Monday, October 16, 2006

FamilySearch and Ancestry - what is coming?

After I posted yesterday about the new Ancestry Member Trees database, I got to thinking - I remembered hearing something very similar from the LDS/FHL/FamilySearch earlier this month - see the discussion of the Deseret News article here.

The new and improved Ancestry and Family Search user-submitted databases sound almost the same, don't they?

Then I thought about the LDS/FHL/FamilySearch announcement several months ago about digitizing the images on all the microfilms and microfiches that are in the LDS vaults, which are accessible through the Family History Library or rental at Family History Centers. The questions I have about the LDS/FHL digitizing include:

1) Census records? American, Canadian, British? Every name index, linked to the images?
2) Vital records? Every name indexed? Only those already filmed?
3) Land, tax and probate records? Every name indexed (or just the grantor, grantee, testator)? Only those already filmed?
4) Newspaper records? Every name indexed? Which ones - only those already filmed?
5) Military records? Every name indexed, or only the soldier/sailor? Only the ones already filmed? Linked to images? All pages of RevWar pension files?
6) Bible records, personal records, manuscripts, church records? Many are on film or fiche.
7) Immigration, passenger lists, naturalization records, etc? Indexed? Linked?
8) Town records, County records, state records? Indexed? Linked?

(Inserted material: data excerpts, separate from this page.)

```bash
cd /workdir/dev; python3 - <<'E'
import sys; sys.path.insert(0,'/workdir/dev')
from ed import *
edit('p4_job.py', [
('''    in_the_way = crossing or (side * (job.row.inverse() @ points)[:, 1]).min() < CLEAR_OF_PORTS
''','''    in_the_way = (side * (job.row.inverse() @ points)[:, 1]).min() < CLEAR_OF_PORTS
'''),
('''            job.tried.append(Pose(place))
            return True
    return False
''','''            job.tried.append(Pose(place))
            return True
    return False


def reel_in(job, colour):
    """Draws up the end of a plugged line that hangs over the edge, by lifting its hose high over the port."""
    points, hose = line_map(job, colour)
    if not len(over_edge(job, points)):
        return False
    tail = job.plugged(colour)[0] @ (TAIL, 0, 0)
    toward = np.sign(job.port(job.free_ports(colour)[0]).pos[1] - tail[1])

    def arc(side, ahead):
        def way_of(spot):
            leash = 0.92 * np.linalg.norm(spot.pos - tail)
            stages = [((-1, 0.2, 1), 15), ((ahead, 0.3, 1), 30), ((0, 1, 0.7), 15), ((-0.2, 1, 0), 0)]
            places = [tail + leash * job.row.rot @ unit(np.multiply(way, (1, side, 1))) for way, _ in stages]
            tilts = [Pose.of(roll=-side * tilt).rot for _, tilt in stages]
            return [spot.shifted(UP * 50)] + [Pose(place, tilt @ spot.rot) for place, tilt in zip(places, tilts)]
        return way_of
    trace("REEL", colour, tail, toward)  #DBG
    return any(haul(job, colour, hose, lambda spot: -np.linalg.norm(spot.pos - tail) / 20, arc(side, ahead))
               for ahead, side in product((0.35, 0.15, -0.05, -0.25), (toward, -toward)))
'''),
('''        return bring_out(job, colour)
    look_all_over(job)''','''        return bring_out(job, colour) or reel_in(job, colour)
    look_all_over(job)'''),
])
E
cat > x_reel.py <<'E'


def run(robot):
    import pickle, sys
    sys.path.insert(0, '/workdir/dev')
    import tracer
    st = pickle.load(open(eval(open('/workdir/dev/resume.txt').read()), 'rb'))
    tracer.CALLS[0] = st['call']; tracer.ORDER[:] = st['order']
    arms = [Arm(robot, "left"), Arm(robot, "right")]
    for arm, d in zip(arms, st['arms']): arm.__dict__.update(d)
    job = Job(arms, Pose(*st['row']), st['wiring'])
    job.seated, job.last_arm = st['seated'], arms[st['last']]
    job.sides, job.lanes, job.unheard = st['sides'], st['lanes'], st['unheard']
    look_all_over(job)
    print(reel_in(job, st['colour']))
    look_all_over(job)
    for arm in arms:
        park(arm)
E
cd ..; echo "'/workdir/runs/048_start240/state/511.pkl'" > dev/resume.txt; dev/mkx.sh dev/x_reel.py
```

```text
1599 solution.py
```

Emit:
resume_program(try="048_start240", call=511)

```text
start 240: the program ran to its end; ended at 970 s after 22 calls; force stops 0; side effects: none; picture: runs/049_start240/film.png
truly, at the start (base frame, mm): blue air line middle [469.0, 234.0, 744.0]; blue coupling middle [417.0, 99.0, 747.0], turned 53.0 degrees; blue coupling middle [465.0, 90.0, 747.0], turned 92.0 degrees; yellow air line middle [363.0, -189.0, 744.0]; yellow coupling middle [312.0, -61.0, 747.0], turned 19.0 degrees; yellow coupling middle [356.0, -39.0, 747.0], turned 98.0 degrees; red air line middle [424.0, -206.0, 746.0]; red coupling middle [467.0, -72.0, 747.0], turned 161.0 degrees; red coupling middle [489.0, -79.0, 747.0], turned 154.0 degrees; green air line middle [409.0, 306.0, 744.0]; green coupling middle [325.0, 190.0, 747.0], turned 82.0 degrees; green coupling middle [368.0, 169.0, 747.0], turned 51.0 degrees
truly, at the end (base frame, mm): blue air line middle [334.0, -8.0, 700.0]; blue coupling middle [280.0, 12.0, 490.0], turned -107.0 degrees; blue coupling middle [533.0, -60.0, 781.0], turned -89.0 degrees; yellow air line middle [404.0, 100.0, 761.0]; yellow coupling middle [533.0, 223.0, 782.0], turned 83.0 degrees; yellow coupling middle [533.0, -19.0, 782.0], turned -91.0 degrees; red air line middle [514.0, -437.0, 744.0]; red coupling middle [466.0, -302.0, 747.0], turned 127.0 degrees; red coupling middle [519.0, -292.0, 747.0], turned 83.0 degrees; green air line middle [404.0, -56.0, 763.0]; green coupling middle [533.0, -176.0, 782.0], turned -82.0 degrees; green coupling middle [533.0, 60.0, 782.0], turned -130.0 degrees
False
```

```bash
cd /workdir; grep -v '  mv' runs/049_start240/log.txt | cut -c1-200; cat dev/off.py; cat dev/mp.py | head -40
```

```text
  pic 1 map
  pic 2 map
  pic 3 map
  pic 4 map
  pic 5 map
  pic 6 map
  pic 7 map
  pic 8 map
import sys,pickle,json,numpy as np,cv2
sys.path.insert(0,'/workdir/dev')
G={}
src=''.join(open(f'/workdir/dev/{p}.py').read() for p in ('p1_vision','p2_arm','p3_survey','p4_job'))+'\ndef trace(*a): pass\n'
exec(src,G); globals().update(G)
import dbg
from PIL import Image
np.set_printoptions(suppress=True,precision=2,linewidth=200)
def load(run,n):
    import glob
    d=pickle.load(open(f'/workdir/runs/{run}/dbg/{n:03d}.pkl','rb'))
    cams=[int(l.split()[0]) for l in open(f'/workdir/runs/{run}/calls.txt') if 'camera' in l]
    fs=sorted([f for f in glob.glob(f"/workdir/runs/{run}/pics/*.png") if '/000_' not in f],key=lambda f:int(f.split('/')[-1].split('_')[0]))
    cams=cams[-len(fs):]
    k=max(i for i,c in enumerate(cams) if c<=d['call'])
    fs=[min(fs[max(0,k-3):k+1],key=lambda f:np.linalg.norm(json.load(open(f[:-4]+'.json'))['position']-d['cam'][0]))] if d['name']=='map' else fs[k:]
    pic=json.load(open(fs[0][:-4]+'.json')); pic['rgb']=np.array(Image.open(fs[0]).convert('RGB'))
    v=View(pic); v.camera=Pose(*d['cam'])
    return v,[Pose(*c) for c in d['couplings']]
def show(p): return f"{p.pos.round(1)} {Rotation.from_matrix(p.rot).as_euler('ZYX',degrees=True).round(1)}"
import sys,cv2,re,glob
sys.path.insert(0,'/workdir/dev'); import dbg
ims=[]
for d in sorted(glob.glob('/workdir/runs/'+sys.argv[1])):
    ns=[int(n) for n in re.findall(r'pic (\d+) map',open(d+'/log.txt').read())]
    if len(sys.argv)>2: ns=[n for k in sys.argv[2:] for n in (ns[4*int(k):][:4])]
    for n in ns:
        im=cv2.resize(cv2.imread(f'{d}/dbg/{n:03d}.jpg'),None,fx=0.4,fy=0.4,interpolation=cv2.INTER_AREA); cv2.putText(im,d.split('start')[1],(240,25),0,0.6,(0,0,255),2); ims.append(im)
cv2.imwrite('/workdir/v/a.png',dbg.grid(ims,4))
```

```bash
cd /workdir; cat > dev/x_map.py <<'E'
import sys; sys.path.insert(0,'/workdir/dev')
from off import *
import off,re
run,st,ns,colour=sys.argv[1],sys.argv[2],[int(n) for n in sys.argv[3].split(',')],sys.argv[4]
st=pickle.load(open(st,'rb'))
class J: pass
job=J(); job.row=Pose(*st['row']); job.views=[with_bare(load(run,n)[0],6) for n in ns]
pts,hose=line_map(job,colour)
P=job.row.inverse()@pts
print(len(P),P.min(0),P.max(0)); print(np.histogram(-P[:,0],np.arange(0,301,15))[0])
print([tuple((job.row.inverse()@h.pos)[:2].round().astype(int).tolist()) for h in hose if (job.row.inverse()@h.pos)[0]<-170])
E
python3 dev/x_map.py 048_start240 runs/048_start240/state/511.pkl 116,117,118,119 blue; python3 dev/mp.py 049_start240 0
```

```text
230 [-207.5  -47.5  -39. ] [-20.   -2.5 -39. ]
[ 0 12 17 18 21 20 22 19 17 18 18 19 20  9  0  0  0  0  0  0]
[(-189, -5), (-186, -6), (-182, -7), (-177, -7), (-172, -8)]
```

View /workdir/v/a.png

I've left out quite a few subject areas in my list above, but you get the idea.

If the LDS/FHL digitized and indexed all of the data on the films and fiches, wouldn't that be essentially most of what Ancestry currently has online for a subscription? I assume that Ancestry won't sit still while this happens...perhaps they would concentrate on records not already filmed by the LDS/FHL but are in the public domain.

I'm just a researcher, and a fairly satisfied user of the LDS/FHL films and fiches, the FamilySearch.org site, and Ancestry.com. I look forward to having more documents online and the search process being easier. However, I'm fairly sure that the problems observed on Ancestry and HQO with reading handwriting, transcribing and indexing will remain in all digital databases.

The research resources, and the tools we use to access them, will change over time, and researchers will have to adapt to the new resources and methods. One of my favorite sayings is that "Not all change is progress, but progress only happens through change."